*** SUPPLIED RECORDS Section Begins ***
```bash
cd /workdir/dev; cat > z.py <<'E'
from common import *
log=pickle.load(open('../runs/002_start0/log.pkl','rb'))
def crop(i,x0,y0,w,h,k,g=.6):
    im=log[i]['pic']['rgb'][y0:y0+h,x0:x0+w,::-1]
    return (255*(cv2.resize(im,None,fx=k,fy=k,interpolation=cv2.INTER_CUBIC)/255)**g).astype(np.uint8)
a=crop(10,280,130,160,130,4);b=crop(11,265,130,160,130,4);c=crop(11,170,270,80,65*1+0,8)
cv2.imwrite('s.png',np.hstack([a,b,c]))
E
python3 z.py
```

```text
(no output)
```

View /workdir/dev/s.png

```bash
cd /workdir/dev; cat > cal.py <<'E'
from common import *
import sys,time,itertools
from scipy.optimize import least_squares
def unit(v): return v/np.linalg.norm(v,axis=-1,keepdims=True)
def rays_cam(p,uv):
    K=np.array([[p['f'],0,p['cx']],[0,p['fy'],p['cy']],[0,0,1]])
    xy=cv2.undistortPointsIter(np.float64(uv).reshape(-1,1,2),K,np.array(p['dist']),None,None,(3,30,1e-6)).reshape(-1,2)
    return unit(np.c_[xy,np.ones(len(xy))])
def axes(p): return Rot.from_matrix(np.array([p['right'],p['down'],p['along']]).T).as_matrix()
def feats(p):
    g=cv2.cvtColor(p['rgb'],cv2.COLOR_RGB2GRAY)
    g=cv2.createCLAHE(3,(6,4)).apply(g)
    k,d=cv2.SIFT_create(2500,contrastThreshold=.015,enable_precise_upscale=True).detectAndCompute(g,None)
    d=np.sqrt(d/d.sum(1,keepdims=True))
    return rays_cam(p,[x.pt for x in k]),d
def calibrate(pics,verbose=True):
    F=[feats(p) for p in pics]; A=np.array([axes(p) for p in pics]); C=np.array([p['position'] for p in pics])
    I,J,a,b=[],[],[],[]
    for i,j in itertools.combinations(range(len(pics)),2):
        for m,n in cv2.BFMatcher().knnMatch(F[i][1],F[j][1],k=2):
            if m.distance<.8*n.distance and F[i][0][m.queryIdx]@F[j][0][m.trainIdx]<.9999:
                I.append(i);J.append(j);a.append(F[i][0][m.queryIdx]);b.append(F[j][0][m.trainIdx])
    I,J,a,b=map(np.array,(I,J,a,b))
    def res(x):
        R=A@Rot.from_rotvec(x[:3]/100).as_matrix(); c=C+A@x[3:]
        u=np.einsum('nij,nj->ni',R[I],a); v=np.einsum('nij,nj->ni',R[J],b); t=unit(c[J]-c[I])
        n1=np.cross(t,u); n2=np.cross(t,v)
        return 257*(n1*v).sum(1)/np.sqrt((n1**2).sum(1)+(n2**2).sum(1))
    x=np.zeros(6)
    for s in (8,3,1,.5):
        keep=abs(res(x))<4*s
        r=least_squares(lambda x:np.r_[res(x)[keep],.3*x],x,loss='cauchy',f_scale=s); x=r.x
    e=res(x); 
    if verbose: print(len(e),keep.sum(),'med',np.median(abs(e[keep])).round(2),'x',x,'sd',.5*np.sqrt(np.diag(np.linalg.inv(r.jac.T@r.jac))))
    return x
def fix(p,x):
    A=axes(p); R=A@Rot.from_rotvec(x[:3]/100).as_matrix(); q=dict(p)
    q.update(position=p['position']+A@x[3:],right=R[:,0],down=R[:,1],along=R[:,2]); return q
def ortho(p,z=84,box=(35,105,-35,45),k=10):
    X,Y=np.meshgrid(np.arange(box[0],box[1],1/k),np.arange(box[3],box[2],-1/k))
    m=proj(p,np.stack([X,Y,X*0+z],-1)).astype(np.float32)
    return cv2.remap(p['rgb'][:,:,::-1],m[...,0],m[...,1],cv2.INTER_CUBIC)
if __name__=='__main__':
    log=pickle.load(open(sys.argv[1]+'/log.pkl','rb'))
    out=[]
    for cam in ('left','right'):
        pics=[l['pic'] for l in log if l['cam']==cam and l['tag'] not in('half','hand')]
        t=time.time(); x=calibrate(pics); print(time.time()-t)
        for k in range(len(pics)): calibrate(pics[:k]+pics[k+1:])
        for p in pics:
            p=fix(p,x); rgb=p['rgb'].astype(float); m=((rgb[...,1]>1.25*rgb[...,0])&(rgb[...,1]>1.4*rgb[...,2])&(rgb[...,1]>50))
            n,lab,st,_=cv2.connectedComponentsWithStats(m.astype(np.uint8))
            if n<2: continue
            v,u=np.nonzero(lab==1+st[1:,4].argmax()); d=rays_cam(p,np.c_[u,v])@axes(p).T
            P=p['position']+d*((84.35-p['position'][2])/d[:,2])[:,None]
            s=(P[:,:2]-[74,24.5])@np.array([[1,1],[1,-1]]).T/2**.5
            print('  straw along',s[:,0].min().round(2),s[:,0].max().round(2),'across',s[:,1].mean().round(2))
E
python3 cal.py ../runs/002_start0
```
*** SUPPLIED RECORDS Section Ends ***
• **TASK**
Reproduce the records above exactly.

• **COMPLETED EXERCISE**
```bash
cd /workdir/dev; cat > z.py <<'E'
from common import *
log=pickle.load(open('../runs/002_start0/log.pkl','rb'))
def crop(i,x0,y0,w,h,k,g=.6):
    im=log[i]['pic']['rgb'][y0:y0+h,x0:x0+w,::-1]
    return (255*(cv2.resize(im,None,fx=k,fy=k,interpolation=cv2.INTER_CUBIC)/255)**g).astype(np.uint8)
a=crop(10,280,130,160,130,4);b=crop(11,265,130,160,130,4);c=crop(11,170,270,80,65*1+0,8)
cv2.imwrite('s.png',np.hstack([a,b,c]))
E
python3 z.py
```

```text
(no output)
```

View /workdir/dev/s.png

```bash
cd /workdir/dev; cat > cal.py <<'E'
from common import *
import sys,time,itertools
from scipy.optimize import least_squares
def unit(v): return v/np.linalg.norm(v,axis=-1,keepdims=True)
def rays_cam(p,uv):
    K=np.array([[p['f'],0,p['cx']],[0,p['fy'],p['cy']],[0,0,1]])
    xy=cv2.undistortPointsIter(np.float64(uv).reshape(-1,1,2),K,np.array(p['dist']),None,None,(3,30,1e-6)).reshape(-1,2)
    return unit(np.c_[xy,np.ones(len(xy))])
def axes(p): return Rot.from_matrix(np.array([p['right'],p['down'],p['along']]).T).as_matrix()
def feats(p):
    g=cv2.cvtColor(p['rgb'],cv2.COLOR_RGB2GRAY)
    g=cv2.createCLAHE(3,(6,4)).apply(g)
    k,d=cv2.SIFT_create(2500,contrastThreshold=.015,enable_precise_upscale=True).detectAndCompute(g,None)
    d=np.sqrt(d/d.sum(1,keepdims=True))
    return rays_cam(p,[x.pt for x in k]),d
def calibrate(pics,verbose=True):
    F=[feats(p) for p in pics]; A=np.array([axes(p) for p in pics]); C=np.array([p['position'] for p in pics])
    I,J,a,b=[],[],[],[]
    for i,j in itertools.combinations(range(len(pics)),2):
        for m,n in cv2.BFMatcher().knnMatch(F[i][1],F[j][1],k=2):
            if m.distance<.8*n.distance and F[i][0][m.queryIdx]@F[j][0][m.trainIdx]<.9999:
                I.append(i);J.append(j);a.append(F[i][0][m.queryIdx]);b.append(F[j][0][m.trainIdx])
    I,J,a,b=map(np.array,(I,J,a,b))
    def res(x):
        R=A@Rot.from_rotvec(x[:3]/100).as_matrix(); c=C+A@x[3:]
        u=np.einsum('nij,nj->ni',R[I],a); v=np.einsum('nij,nj->ni',R[J],b); t=unit(c[J]-c[I])
        n1=np.cross(t,u); n2=np.cross(t,v)
        return 257*(n1*v).sum(1)/np.sqrt((n1**2).sum(1)+(n2**2).sum(1))
    x=np.zeros(6)
    for s in (8,3,1,.5):
        keep=abs(res(x))<4*s
        r=least_squares(lambda x:np.r_[res(x)[keep],.3*x],x,loss='cauchy',f_scale=s); x=r.x
    e=res(x); 
    if verbose: print(len(e),keep.sum(),'med',np.median(abs(e[keep])).round(2),'x',x,'sd',.5*np.sqrt(np.diag(np.linalg.inv(r.jac.T@r.jac))))
    return x
def fix(p,x):
    A=axes(p); R=A@Rot.from_rotvec(x[:3]/100).as_matrix(); q=dict(p)
    q.update(position=p['position']+A@x[3:],right=R[:,0],down=R[:,1],along=R[:,2]); return q
def ortho(p,z=84,box=(35,105,-35,45),k=10):
    X,Y=np.meshgrid(np.arange(box[0],box[1],1/k),np.arange(box[3],box[2],-1/k))
    m=proj(p,np.stack([X,Y,X*0+z],-1)).astype(np.float32)
    return cv2.remap(p['rgb'][:,:,::-1],m[...,0],m[...,1],cv2.INTER_CUBIC)
if __name__=='__main__':
    log=pickle.load(open(sys.argv[1]+'/log.pkl','rb'))
    out=[]
    for cam in ('left','right'):
        pics=[l['pic'] for l in log if l['cam']==cam and l['tag'] not in('half','hand')]
        t=time.time(); x=calibrate(pics); print(time.time()-t)
        for k in range(len(pics)): calibrate(pics[:k]+pics[k+1:])
        for p in pics:
            p=fix(p,x); rgb=p['rgb'].astype(float); m=((rgb[...,1]>1.25*rgb[...,0])&(rgb[...,1]>1.4*rgb[...,2])&(rgb[...,1]>50))
            n,lab,st,_=cv2.connectedComponentsWithStats(m.astype(np.uint8))
            if n<2: continue
            v,u=np.nonzero(lab==1+st[1:,4].argmax()); d=rays_cam(p,np.c_[u,v])@axes(p).T
            P=p['position']+d*((84.35-p['position'][2])/d[:,2])[:,None]
            s=(P[:,:2]-[74,24.5])@np.array([[1,1],[1,-1]]).T/2**.5
            print('  straw along',s[:,0].min().round(2),s[:,0].max().round(2),'across',s[:,1].mean().round(2))
E
python3 cal.py ../runs/002_start0
```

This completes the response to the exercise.